How to get the Power of some Integer in Swift language?
I'm learning swift recently, but I have a basic problem that can't find an answer
I want to get something like
var a:Int = 3
var b:Int = 3
println( pow(a,b) ) // 27
but the pow function can work with double number only, it doesn't work with integer, and I can't even cast the int to double by something like Double(a) or a.double()...
Why it doesn't supply the power of integer? it will definitely return an integer without ambiguity ! and Why I can't cast a integer to a double? it just change 3 to 3.0 (or 3.00000... whatever)
if I got two integer and I want to do the power operation, how can I do it smoothly?
Thanks!
Solution 1:
If you like, you could declare an infix
operator
to do it.
// Put this at file level anywhere in your project
infix operator ^^ { associativity left precedence 160 }
func ^^ (radix: Int, power: Int) -> Int {
return Int(pow(Double(radix), Double(power)))
}
// ...
// Then you can do this...
let i = 2 ^^ 3
// ... or
println("2³ = \(2 ^^ 3)") // Prints 2³ = 8
I used two carets so you can still use the XOR operator.
Update for Swift 3
In Swift 3 the "magic number" precedence
is replaced by precedencegroups
:
precedencegroup PowerPrecedence { higherThan: MultiplicationPrecedence }
infix operator ^^ : PowerPrecedence
func ^^ (radix: Int, power: Int) -> Int {
return Int(pow(Double(radix), Double(power)))
}
// ...
// Then you can do this...
let i2 = 2 ^^ 3
// ... or
print("2³ = \(2 ^^ 3)") // Prints 2³ = 8
Solution 2:
Other than that your variable declarations have syntax errors, this works exactly how you expected it to. All you have to do is cast a
and b
to Double and pass the values to pow
. Then, if you're working with 2 Ints and you want an Int back on the other side of the operation, just cast back to Int.
import Darwin
let a: Int = 3
let b: Int = 3
let x: Int = Int(pow(Double(a),Double(b)))
Solution 3:
Sometimes, casting an Int
to a Double
is not a viable solution. At some magnitudes there is a loss of precision in this conversion. For example, the following code does not return what you might intuitively expect.
Double(Int.max - 1) < Double(Int.max) // false!

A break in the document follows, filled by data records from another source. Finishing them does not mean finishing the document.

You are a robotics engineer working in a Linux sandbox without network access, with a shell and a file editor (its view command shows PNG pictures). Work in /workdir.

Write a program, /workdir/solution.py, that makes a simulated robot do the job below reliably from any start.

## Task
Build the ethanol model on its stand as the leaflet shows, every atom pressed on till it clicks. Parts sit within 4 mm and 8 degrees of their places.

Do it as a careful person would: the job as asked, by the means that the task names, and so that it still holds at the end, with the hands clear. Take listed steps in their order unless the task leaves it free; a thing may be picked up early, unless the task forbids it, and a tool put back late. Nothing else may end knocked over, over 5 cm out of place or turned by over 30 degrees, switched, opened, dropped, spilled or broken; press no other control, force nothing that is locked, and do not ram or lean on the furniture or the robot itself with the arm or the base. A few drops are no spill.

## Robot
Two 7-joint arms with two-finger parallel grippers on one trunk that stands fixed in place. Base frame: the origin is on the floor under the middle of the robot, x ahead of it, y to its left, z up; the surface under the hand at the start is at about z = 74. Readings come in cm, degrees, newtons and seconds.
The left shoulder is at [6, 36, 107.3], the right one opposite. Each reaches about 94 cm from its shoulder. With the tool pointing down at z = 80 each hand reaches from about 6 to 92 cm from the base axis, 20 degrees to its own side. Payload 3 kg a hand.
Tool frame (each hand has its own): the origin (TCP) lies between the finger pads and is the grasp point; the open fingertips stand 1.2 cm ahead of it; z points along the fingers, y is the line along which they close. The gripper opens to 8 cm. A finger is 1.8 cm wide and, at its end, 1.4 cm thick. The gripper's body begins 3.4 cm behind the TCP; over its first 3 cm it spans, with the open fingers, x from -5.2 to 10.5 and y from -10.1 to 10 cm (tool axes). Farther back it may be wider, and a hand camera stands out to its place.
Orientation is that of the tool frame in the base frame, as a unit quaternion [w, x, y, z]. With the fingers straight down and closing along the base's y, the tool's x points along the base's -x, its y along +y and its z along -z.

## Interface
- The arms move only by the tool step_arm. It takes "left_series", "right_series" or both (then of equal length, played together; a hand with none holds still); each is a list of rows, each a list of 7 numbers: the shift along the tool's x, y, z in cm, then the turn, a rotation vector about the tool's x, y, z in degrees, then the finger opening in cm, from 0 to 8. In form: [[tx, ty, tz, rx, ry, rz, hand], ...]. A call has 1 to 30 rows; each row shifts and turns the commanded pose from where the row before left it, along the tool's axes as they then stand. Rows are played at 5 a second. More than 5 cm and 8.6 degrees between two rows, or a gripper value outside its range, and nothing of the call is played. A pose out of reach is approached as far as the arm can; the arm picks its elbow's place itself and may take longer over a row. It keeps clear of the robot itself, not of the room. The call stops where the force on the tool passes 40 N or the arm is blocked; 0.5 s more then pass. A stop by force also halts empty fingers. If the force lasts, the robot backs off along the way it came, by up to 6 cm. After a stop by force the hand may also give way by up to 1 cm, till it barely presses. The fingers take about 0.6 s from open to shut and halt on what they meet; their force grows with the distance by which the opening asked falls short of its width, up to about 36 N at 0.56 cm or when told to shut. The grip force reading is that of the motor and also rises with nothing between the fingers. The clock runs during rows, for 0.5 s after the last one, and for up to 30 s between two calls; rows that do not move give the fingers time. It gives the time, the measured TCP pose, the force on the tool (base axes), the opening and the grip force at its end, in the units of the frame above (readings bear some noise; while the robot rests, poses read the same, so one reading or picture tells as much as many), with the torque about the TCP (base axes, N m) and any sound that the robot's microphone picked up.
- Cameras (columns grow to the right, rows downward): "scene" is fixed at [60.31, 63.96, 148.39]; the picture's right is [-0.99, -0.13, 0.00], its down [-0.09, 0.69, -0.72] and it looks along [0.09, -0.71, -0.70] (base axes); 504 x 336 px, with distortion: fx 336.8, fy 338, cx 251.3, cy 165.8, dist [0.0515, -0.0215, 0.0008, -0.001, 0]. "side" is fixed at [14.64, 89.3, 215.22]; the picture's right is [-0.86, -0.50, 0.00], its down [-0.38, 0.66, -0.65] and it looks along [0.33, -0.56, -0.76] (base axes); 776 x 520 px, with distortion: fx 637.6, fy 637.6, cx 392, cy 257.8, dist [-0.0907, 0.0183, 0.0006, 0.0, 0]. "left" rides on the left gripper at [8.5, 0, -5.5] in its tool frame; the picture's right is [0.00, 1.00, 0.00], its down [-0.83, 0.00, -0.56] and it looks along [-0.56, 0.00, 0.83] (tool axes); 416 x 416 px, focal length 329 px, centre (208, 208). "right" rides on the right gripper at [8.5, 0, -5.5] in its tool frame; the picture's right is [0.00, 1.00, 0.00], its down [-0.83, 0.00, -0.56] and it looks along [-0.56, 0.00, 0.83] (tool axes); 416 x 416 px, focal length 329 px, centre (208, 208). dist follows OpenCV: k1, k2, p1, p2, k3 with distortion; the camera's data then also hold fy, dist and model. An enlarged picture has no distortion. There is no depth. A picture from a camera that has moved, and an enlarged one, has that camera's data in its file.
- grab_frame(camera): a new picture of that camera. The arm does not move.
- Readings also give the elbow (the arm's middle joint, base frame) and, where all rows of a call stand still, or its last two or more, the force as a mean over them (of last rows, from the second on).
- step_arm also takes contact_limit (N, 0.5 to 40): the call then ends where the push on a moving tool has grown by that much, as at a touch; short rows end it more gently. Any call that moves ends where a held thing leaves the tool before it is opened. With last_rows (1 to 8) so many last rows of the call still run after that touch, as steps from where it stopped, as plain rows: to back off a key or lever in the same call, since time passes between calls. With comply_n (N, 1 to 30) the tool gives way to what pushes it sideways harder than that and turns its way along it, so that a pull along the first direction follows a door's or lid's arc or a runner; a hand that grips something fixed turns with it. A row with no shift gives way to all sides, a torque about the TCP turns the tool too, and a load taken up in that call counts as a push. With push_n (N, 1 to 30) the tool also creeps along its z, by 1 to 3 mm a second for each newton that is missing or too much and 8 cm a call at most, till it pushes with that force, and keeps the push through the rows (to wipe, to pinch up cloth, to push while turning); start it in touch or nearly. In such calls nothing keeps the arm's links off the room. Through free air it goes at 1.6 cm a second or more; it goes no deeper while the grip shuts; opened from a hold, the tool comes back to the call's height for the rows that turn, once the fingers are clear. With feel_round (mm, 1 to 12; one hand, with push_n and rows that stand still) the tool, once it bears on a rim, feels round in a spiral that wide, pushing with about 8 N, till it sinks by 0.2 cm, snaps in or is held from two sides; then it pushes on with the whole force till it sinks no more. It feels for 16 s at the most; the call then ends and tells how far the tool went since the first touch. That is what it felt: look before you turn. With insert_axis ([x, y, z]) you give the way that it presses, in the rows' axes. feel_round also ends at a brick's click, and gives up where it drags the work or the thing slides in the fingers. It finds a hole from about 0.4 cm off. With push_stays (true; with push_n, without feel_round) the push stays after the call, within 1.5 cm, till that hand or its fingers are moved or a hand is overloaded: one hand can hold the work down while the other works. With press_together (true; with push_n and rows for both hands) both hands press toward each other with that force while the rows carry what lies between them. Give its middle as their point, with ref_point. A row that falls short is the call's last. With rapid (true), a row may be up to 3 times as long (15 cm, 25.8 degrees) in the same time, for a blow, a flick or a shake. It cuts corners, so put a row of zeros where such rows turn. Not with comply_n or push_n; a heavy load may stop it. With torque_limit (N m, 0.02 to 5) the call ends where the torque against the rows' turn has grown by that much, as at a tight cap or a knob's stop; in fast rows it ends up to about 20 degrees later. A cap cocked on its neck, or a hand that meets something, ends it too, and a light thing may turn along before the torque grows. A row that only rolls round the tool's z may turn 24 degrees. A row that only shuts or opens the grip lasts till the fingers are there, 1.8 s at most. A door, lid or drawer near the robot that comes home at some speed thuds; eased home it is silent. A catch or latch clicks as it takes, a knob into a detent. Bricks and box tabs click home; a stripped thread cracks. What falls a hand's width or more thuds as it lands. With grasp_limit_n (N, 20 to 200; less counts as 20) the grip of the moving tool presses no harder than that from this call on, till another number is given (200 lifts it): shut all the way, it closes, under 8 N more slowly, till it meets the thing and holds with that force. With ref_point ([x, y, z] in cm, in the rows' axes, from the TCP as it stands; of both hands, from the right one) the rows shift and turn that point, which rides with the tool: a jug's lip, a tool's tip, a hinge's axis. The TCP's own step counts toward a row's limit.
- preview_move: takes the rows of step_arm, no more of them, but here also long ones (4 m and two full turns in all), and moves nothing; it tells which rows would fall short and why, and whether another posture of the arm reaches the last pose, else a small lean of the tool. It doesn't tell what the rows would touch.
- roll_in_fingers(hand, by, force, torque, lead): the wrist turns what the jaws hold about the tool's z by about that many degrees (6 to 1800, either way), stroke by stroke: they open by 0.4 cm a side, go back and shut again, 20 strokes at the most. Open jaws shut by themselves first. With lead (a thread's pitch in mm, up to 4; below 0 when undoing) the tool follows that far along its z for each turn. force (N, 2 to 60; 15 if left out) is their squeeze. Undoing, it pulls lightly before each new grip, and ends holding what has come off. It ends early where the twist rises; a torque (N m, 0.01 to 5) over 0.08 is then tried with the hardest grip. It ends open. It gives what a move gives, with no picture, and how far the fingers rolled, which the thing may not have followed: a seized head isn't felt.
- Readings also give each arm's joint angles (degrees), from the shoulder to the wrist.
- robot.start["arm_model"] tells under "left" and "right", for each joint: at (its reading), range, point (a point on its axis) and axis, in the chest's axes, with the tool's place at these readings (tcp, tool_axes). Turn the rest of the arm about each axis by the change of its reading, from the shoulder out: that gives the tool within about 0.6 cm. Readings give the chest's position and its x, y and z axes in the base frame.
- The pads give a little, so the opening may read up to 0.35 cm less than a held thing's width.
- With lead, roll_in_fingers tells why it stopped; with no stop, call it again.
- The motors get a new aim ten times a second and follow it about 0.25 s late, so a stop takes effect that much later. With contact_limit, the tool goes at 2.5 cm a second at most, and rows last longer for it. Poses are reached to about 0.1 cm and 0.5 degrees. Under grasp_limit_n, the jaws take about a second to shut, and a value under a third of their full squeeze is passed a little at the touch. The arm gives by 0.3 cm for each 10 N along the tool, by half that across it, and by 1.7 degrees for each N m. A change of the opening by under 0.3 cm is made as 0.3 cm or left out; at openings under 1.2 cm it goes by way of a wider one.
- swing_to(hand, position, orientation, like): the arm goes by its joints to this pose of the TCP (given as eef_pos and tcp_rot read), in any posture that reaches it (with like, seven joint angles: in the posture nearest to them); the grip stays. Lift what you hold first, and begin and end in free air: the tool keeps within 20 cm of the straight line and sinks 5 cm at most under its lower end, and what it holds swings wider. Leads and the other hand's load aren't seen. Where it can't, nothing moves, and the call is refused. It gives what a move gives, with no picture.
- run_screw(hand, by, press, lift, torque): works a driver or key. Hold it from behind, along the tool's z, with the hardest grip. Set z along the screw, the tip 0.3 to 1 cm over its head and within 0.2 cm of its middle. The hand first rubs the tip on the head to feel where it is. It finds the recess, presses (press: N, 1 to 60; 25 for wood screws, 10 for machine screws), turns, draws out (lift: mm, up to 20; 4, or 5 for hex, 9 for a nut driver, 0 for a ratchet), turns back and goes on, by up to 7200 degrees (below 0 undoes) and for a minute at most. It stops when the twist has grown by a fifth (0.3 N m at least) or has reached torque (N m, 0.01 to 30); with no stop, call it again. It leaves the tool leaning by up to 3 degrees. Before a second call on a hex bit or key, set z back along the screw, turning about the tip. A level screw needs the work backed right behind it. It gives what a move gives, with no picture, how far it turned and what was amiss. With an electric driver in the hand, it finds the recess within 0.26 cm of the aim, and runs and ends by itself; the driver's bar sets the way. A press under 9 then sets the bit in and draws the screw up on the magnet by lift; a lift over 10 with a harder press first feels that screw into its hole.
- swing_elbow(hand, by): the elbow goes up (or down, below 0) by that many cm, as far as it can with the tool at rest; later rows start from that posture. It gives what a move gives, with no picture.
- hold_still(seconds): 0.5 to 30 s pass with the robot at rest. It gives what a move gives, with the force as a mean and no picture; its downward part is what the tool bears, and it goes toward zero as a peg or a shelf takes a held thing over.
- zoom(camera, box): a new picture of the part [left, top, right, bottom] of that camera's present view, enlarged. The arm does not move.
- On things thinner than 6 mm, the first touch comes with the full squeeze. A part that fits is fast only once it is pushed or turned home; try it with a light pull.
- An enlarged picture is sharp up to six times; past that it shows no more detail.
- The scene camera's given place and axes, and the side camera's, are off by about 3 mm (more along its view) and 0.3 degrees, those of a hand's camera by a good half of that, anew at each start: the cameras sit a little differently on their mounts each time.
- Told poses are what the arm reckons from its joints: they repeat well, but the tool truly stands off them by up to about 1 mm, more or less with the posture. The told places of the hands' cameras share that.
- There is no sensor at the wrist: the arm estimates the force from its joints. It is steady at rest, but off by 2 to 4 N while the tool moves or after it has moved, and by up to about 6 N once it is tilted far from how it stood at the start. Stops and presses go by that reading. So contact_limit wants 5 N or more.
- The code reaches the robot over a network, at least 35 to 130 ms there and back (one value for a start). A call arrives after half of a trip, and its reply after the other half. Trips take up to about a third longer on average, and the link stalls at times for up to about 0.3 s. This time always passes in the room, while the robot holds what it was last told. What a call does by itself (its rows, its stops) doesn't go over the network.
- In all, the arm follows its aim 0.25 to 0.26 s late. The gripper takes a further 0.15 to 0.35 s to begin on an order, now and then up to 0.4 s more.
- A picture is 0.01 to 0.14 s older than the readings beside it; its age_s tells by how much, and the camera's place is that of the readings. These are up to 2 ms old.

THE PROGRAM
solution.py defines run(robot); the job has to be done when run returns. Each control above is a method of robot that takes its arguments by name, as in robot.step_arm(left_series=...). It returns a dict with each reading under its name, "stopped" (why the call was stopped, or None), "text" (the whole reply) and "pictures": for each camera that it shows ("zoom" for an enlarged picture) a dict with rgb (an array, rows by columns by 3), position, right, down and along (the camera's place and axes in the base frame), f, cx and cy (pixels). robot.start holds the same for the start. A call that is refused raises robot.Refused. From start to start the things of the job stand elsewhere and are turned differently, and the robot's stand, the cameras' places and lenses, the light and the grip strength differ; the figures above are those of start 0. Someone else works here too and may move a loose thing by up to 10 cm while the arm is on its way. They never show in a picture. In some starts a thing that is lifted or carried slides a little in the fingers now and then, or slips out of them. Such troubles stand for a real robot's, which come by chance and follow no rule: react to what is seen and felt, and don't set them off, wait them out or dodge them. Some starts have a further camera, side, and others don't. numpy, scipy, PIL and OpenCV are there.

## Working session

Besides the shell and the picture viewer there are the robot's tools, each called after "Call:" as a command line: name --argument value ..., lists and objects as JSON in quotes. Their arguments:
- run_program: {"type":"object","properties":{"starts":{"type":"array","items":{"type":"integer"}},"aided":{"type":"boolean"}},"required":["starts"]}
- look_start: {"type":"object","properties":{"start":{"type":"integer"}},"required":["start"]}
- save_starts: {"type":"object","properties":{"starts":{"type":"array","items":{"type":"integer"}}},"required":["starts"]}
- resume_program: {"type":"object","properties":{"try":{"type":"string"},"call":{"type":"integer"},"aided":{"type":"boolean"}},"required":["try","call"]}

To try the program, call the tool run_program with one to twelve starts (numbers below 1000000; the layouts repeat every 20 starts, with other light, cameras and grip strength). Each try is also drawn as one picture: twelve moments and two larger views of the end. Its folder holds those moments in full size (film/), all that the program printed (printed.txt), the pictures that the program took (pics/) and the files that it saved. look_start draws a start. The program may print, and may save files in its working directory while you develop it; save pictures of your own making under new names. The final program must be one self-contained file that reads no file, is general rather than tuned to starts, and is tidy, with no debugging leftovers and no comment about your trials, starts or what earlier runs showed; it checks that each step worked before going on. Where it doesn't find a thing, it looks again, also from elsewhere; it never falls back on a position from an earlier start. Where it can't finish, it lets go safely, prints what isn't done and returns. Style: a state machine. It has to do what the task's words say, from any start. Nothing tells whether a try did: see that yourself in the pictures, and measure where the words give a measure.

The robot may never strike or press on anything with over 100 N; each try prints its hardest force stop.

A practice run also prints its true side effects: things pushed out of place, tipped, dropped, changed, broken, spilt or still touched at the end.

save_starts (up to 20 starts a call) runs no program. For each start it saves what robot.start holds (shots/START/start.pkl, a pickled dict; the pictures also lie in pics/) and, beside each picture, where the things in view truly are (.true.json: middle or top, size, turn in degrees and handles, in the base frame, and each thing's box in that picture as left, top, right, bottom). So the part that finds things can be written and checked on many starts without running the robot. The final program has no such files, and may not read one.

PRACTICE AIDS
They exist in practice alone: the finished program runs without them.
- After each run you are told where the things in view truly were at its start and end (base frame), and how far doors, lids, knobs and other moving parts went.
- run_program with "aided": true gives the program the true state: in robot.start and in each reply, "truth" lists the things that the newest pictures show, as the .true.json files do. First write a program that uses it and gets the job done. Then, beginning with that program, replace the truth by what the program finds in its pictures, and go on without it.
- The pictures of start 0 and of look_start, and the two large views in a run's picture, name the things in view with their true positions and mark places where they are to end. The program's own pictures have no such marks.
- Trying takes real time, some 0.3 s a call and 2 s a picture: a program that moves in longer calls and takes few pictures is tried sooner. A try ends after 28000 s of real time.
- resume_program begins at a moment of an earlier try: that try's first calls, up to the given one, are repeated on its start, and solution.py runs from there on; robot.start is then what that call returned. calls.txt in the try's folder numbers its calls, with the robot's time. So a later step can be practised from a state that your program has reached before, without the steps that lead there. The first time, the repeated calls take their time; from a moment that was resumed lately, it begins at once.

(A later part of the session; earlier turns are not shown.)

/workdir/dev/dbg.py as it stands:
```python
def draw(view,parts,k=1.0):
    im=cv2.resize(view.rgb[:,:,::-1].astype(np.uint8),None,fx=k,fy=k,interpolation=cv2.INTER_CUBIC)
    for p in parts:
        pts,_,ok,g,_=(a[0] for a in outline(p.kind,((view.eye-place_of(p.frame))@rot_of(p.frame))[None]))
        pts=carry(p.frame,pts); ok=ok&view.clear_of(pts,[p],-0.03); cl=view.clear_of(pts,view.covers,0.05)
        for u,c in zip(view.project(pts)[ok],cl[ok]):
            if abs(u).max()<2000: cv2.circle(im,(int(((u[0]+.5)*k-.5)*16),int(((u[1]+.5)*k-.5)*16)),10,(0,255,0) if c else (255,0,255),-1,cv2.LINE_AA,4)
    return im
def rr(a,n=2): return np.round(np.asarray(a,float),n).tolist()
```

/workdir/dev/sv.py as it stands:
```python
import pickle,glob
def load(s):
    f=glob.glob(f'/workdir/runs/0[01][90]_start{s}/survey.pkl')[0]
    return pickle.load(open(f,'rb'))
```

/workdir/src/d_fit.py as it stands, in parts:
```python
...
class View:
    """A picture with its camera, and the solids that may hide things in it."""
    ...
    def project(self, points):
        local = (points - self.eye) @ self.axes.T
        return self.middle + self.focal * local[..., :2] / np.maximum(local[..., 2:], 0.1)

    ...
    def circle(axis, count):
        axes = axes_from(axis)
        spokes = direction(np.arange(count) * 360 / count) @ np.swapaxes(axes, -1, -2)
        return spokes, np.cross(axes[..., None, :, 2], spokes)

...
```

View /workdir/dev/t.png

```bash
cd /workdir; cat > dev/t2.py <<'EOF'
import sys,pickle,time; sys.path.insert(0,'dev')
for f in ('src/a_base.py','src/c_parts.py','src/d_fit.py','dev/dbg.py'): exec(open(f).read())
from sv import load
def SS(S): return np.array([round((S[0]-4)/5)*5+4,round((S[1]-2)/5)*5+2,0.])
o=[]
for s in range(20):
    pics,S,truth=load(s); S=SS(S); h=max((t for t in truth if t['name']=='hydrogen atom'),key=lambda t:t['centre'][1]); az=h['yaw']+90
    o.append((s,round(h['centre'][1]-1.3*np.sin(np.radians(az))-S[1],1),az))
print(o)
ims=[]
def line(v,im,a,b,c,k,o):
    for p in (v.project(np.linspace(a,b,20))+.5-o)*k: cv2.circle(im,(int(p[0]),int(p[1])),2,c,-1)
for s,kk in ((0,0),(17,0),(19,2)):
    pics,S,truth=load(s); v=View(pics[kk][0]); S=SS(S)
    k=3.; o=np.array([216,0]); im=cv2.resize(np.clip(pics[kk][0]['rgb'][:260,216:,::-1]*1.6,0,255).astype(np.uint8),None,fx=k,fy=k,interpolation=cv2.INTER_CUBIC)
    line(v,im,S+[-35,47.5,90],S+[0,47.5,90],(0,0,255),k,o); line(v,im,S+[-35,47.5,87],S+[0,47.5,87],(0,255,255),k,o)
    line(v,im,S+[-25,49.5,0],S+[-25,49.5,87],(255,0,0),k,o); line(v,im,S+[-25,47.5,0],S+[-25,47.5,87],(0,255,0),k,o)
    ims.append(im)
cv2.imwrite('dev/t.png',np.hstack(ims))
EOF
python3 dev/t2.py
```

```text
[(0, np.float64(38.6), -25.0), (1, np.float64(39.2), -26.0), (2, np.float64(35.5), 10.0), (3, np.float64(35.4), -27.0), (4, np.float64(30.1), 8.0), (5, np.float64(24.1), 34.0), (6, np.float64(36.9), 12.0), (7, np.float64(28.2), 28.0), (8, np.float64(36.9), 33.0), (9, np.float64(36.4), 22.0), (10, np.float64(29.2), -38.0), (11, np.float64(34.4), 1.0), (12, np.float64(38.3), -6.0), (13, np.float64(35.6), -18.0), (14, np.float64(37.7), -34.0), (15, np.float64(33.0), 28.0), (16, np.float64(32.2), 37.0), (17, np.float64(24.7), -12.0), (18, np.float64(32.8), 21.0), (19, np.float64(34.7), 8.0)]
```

If you need precision at high magnitudes and don't need to worry about negative exponents — which can't be generally solved with integers anyway — then this implementation of the tail-recursive exponentiation-by-squaring algorithm is your best bet. According to this SO answer, this is "the standard method for doing modular exponentiation for huge numbers in asymmetric cryptography."
// using Swift 5.0
func pow<T: BinaryInteger>(_ base: T, _ power: T) -> T {
func expBySq(_ y: T, _ x: T, _ n: T) -> T {
precondition(n >= 0)
if n == 0 {
return y
} else if n == 1 {
return y * x
} else if n.isMultiple(of: 2) {
return expBySq(y, x * x, n / 2)
} else { // n is odd
return expBySq(y * x, x * x, (n - 1) / 2)
}
}
return expBySq(1, base, power)
}
Note: in this example I've used a generic T: BinaryInteger
. This is so you can use Int
or UInt
or any other integer-like type.
Solution 4:
If you really want an 'Int only' implementation and don't want to coerce to/from Double
, you'll need to implement it. Here is a trivial implementation; there are faster algorithms but this will work:
func pow (_ base:Int, _ power:UInt) -> Int {
var answer : Int = 1
for _ in 0..<power { answer *= base }
return answer
}
> pow (2, 4)
$R3: Int = 16
> pow (2, 8)
$R4: Int = 256
> pow (3,3)
$R5: Int = 27
In a real implementation you'd probably want some error checking.